Who are those that we may not notice as we pass them in the street?
Who are those with heads hung low our gaze they do not meet?

Who are those with broken hearts suffering such great pain?
Who are those with cheeks that are stained from the tears that fall like rain?

Who are those lost like ships in the night searching for a beacon to guide their way?
Who are those whose loving, faithful husband, and companion could no longer stay?

Who are those holding on so tightly to the memories that they keep?
Who are those who wish their husband would visit them when they sleep?

Who are those who so deeply miss the sound of your beautiful voice?
Who are those waiting to be reunited so they can once again rejoice?

Who are those that are so saddened and burdened by their grief?
Who are those who pray for the pain to lessen and bring them some relief?


Who are those that look for signs gazing upon the stars that shine brightly in the night?

Who are those who look for faces in the clouds, or listen for voices in the blowing wind?
Who are those who would give anything to have more time with their husband.

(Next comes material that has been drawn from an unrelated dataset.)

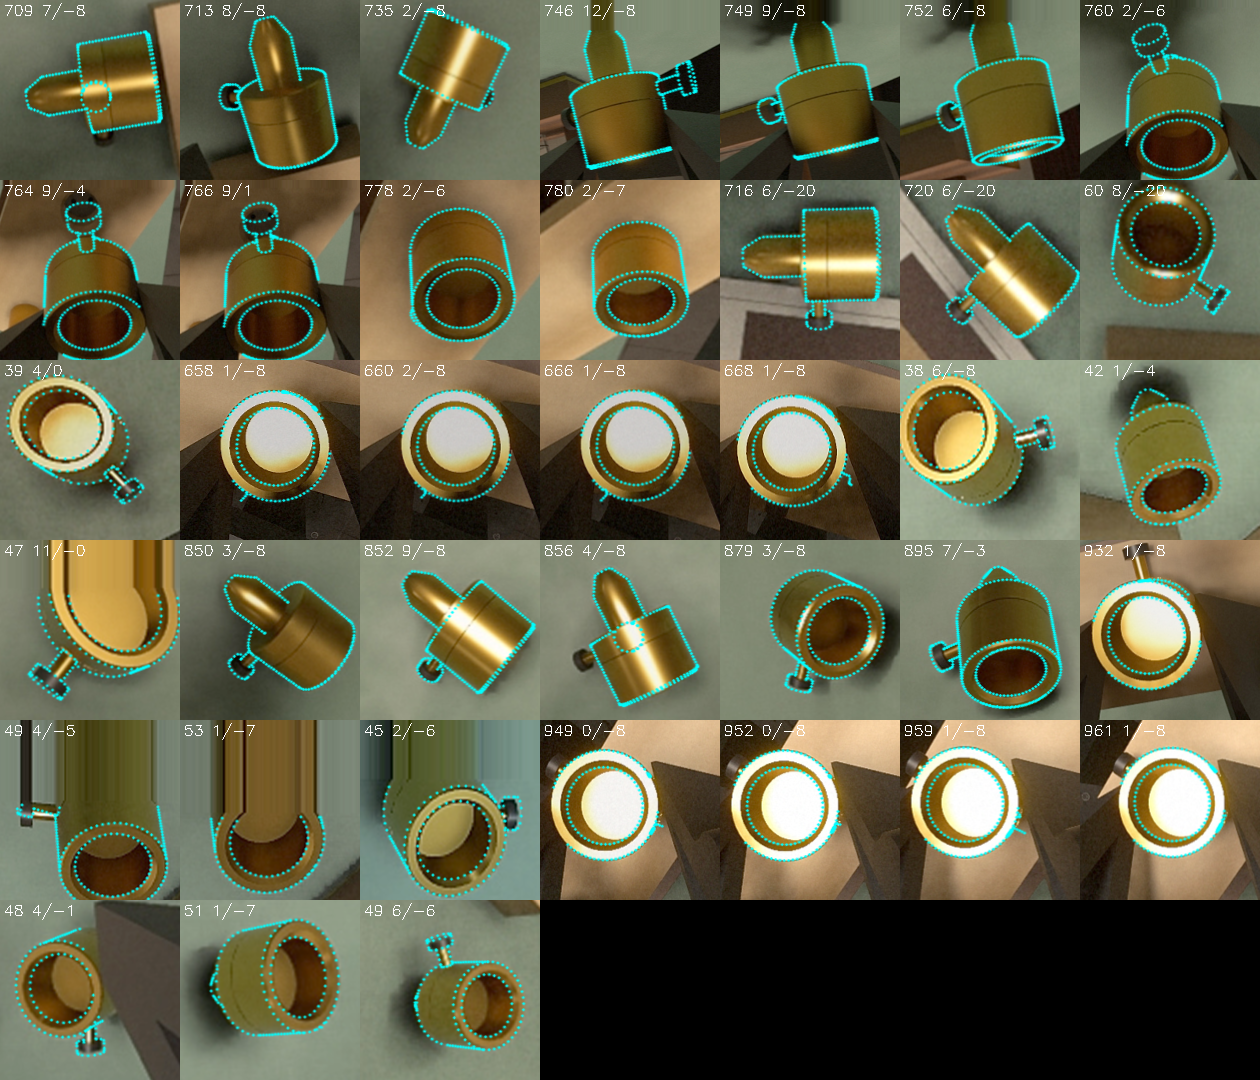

Who are those doing all they can to honor the memory of those who have already gone?
Who are those seeking the strength and courage to find a way to somehow carry on?

Who are those who look for you jumping over the rainbows in the sky?
Who are those seeking answers because they do not understand why?

Who are those who listen for you to whisper to them in the rustling of the leaves?
Who are those who watch for you flying with angel wings in the gentle blowing breeze?

Who are those who hope the dawn of each new day will help their hearts to mend?
Who are those of which I speak, are they a stranger, a relative, a friend or perhaps even a husband.

Who are those with hearts so shattered that they will never be whole again?
Who are those with pieces of their hearts that went to heaven with their husband.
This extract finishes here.